All-of-a-Kind Family pretty much tops my list of all-time favorite young adult books.
I read the entire series to my kids when they were younger. We’d sit on my daughter’s bed, the kids in pajamas as we entered the world of the Kind family—a poor immigrant Jewish family who lived on the Lower East Side at the turn of the century.
There were 5 sisters—Ella, Henny, Sarah, Charlotte and Gertie—and later a brother, Charlie. They were a close-knit family who loved to spend time together. During their daily outings they’d go to the library, to the market with Mama and to Papa’s shop. They’d dust and search for hidden buttons. They’d prepare and celebrate the Jewish holidays.
The Kind family knew how to make do with very little and yet they always managed to have fun.

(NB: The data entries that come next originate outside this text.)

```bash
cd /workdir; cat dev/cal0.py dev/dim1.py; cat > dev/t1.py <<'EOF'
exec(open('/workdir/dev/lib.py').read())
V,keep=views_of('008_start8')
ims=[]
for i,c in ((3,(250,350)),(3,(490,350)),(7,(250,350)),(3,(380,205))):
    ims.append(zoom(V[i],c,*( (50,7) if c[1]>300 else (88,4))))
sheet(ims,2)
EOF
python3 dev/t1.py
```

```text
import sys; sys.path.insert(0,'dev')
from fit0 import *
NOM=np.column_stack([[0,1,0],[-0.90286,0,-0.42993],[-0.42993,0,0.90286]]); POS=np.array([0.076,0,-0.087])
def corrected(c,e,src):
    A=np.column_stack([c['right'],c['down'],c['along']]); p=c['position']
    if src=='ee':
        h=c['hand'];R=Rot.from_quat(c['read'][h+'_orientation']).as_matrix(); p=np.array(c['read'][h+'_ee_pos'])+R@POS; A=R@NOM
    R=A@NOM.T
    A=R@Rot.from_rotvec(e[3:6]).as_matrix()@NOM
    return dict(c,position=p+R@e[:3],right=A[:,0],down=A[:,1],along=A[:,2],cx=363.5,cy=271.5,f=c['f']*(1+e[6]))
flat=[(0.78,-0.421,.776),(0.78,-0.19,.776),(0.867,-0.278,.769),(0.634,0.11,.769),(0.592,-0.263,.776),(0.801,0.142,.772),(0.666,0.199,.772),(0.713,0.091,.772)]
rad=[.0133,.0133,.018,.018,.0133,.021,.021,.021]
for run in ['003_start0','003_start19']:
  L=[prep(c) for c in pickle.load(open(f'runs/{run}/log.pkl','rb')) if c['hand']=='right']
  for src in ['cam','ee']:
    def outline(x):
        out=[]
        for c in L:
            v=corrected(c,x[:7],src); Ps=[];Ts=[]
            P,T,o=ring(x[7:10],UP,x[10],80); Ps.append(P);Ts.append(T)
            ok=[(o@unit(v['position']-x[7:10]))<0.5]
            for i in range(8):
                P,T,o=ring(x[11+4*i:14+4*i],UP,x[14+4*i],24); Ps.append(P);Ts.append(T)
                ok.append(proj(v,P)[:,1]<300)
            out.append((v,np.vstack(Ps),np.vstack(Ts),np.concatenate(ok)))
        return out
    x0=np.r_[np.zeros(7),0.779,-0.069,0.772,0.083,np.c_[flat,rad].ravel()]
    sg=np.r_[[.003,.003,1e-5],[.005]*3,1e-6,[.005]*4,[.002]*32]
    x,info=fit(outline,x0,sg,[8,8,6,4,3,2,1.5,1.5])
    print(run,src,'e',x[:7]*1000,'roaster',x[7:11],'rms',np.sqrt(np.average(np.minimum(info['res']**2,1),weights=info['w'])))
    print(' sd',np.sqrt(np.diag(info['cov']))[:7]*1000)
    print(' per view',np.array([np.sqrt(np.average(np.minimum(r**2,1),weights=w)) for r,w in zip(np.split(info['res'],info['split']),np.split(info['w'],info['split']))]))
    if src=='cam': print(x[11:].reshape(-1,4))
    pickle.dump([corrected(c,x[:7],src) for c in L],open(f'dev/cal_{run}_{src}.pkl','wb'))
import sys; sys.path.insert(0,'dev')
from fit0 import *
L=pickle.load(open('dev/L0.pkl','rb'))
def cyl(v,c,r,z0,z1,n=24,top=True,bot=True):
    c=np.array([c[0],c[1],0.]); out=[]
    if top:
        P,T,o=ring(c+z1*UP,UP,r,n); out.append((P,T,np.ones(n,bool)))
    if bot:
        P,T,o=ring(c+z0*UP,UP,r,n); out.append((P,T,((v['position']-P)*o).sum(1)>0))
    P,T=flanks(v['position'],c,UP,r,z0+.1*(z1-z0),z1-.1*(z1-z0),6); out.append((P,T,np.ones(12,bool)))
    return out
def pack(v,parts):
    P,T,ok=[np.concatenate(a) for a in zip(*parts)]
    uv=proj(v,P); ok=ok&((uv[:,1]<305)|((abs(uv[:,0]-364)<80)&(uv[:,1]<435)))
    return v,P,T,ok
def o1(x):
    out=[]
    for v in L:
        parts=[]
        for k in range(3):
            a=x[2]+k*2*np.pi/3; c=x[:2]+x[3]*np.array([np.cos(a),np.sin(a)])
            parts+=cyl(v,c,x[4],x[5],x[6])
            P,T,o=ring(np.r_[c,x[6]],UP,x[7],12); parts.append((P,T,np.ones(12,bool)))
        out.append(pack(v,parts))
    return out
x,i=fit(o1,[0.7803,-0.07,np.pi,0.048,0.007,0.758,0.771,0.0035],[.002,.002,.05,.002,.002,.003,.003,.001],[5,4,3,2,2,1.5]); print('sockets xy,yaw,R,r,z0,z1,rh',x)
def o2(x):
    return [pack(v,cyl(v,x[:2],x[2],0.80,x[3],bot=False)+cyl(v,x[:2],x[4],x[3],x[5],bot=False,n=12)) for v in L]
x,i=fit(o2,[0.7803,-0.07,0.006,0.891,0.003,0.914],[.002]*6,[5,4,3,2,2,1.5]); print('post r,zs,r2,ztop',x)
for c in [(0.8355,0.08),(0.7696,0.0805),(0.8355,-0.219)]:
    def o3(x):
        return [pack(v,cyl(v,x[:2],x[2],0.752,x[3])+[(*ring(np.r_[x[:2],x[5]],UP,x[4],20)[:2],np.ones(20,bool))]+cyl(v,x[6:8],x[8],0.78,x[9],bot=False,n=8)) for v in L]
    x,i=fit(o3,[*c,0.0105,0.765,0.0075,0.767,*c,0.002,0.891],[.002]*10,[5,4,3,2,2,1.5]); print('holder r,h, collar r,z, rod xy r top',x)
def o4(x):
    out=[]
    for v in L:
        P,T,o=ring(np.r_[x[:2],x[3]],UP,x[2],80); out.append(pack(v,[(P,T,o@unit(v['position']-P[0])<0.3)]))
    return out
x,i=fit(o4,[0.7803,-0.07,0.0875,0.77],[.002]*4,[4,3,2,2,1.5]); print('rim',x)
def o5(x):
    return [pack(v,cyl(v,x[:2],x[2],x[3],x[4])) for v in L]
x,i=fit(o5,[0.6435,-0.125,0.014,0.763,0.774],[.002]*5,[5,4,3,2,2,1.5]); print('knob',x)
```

Their Judaism grounded them and guided them. Life seemed simpler back then.
I desperately wanted to be one of the Kind siblings. I think my kids did, too.
When All-of-a-Kind Family was published in 1951, it was the first time a book featuring a Jewish family was read and loved by all children regardless of religion or background.
I was so excited to hear that the All-of-a-Kind Family series had been re-issued thanks to the incredibly talented Lizzie Skurnick.
Lizzie is the columnist for Jezebel.com’s Fine Lines and the author of ten teen books in the Sweet Valley High, Love Stories and Alias series. She has written on books and culture for The New York Times Book Review, Times Sunday Styles, LA Times, NPR.org, and The Washington Post among others. Her literary blog, Old Hag, is a Forbes Best of the Web pick. I always look forward to Lizzie’s “That Should be a Word” column in The New York Times Sunday Magazine.
She’s now started her own imprint, Lizzie Skurnick Books, bringing back the best in young adult literature from the classics of the 30s and 40s to the thrillers and novels of the 70s and 80s.
My kids were thrilled when I told them was going to interview Lizzie. She’s known around my house as “that smart gal who is bringing back the All-of-a-Kind series.”
How do you find the YA books that you’d like to re-print? Are they all books you read when you were younger? Do people send you suggestions? Do you roam around used bookstores?
Yes. I am a big roamer of bookshelves, but I also have an enormous library of my own books I read as a child. We also love reader recommendations!
What is the experience like to re-read your favorite YA books as an adult? I know you review and discuss many of these books in your Fine Lines column, but specifically, what is it like to reflect on who you were back when you first read these books?
Well, the strangest thing is to see what I didn’t understand. Parents always worry about kids being exposed to too much in their reading, but things that were too advanced for me at that age—sex, particularly—I tended to gloss over, responding more to the emotions and circumstances. You can understand the emotions of puberty, even if you’re too young to know the mechanics!
I also loved realizing how political and sophisticated the books were. As a child, I enjoyed the stories. Rereading them as an adult, I realized how much I had learned about history, science, psychology, and feminism as a child, from the sophisticated ideas that were part of the wonderful stories.
How did LS Books begin?
It really began way back when I first read the novelization of The Karate Kid (embarrassing entrée into a literary life, but that’s what it was!) More recently, Robert Lasner saw me online talking with the other Fine Lines and Shelf Discovery readers and proposed to his wife, LG publisher Elizabeth Clementson, that they begin a line of YA classics with me as editor. And then it took off!
I’m sure you get asked this all the time, but I can’t help it, I have to ask… What are your favorite YA books?
They are all my favorites. But I can tell you two I was VERY excited to get back into print: Berthe Amoss’s SECRET LIVES and Brenda Wilkinson’s LUDELL. (We’re publishing a new sequel to SECRET LIVES, MISCHIEF AND MALICE, this spring.)
What are your favorite bookstores? (I love plugging the indie and used bookshops.)
They are the used booksellers on Sixth Avenue in the Village and on Broadway on the Upper West Side!